Белые снега | страница 14



— Разговор о власти у нас не любят, — сказал Тэгрын. — Все хотят жить в дружбе, чтобы всем было тепло, сытно… Так мы привыкли.

— Новая жизнь настает! — торжественно заявил Драбкин и стукнул пустой кружкой по железной печке. — Надо смотреть вперед!

— Надо смотреть, — покорно согласился Тэгрын и торопливо сказал: — Мне пора… моржа бить…

Он ушел. Петр и Драбкин допили чай и тоже вышли из домика.

Дальние горы сверкали новым снегом. Ближние вершины тоже надели на себя белые шапки. Не тающий иней блестел на гальке, на моржовых покрышках, искрился на больших валунах-грузилах, поддерживающих яранги, на врытой в землю мачте возле домика Гэмо. Ледяной воздух щекотал легкие, вызывая невольный кашель.

Люди шли к морскому берегу.

Сегодня Сорокин почувствовал, что его шинель мало пригодна для здешнего климата. А что будет дальше, когда выпадет настоящий снег и ударят морозы? Невольно он взглянул на милиционера. Тот был одет солиднее: полушубок на меху, суконный буденновский шлем и крепкие сапоги.

Вельботы поднимали паруса и брали курс на синюю плиту Инчоунского мыса.

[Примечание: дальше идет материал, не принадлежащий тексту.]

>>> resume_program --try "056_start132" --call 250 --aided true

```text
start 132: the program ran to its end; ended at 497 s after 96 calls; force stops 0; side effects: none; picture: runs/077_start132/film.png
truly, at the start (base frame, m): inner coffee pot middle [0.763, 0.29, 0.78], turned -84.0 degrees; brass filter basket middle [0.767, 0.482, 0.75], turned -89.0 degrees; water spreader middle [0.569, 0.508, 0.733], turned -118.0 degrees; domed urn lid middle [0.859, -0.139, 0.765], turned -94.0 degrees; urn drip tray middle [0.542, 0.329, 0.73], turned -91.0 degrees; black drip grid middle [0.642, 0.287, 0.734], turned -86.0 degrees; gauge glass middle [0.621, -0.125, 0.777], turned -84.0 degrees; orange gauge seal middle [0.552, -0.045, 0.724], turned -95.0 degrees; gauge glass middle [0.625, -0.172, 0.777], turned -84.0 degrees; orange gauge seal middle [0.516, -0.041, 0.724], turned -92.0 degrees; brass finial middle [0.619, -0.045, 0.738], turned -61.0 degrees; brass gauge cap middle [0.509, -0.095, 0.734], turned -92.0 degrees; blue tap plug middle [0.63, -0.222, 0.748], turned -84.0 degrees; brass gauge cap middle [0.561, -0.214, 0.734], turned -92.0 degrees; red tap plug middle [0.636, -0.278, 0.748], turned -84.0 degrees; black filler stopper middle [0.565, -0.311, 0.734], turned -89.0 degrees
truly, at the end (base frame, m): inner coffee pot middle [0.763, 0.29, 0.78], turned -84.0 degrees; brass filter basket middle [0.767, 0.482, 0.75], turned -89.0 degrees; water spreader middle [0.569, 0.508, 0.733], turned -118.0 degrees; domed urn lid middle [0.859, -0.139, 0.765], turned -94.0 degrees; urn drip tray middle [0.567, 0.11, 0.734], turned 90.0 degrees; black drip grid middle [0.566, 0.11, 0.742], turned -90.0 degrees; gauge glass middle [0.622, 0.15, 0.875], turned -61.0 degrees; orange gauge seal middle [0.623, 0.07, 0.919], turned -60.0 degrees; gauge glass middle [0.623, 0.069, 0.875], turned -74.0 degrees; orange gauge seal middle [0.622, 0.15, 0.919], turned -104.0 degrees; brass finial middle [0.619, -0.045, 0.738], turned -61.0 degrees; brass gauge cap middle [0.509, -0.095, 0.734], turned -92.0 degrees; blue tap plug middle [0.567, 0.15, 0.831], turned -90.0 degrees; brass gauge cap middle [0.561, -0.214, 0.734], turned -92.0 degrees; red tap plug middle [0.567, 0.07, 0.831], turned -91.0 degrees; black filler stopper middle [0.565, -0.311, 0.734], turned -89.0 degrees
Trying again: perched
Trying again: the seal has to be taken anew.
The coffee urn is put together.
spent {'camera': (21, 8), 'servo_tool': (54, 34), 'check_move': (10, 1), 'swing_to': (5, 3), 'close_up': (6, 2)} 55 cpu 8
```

— Вот что, — решительно заявил милиционеру Сорокин. — Начнем работу. Прежде всего, надо обойти яранги и переписать ребятишек школьного возраста.

— Вот это дело! — обрадовался Драбкин. — Ты будешь переписывать детей, а я — взрослых. Светлая твоя голова, Петя!

Начали с самой крайней яранги, над ручьем.

В полутемном чоттагине на вошедших зарычала собака. Сорокин остановился у входа. Драбкин схватился за револьвер. Из-за меховой занавеси послышался женский голос. Что-то спрашивали.

— На каком языке будем с ними разговаривать? — почему-то шепотом спросил милиционер.

— Как-нибудь разберемся, — храбро ответил Петр и отозвался женщине на русском языке: — Это мы пришли. Надо переписать будущих учеников. Скажите, есть ли у вас дети школьного возраста?

Сорокин знал, что его вопрос звучит глупо не только потому, что его не понимают в яранге, но и по существу. В чоттагине показалась женская голова.

— Кыкэ вай танныт![8] —удивленно произнесла она и вылезла совсем из полога. Она еще раз что-то спросила. По ее тону Петр понял, что она не питает к ним враждебности и искренне старается понять, какая нужда пригнала русских в ярангу.

— Нам надо знать, сколько у вас детей, — на этот раз Сорокин помогал себе жестами.

Ульвынэ догадалась, улыбнулась и, исчезнув в пологе, вышла оттуда с грудным младенцем. Выпростав из широкого ворота набухшую грудь, она дала коричневый сосок с тяжелой каплей молока ребенку и показала на малыша.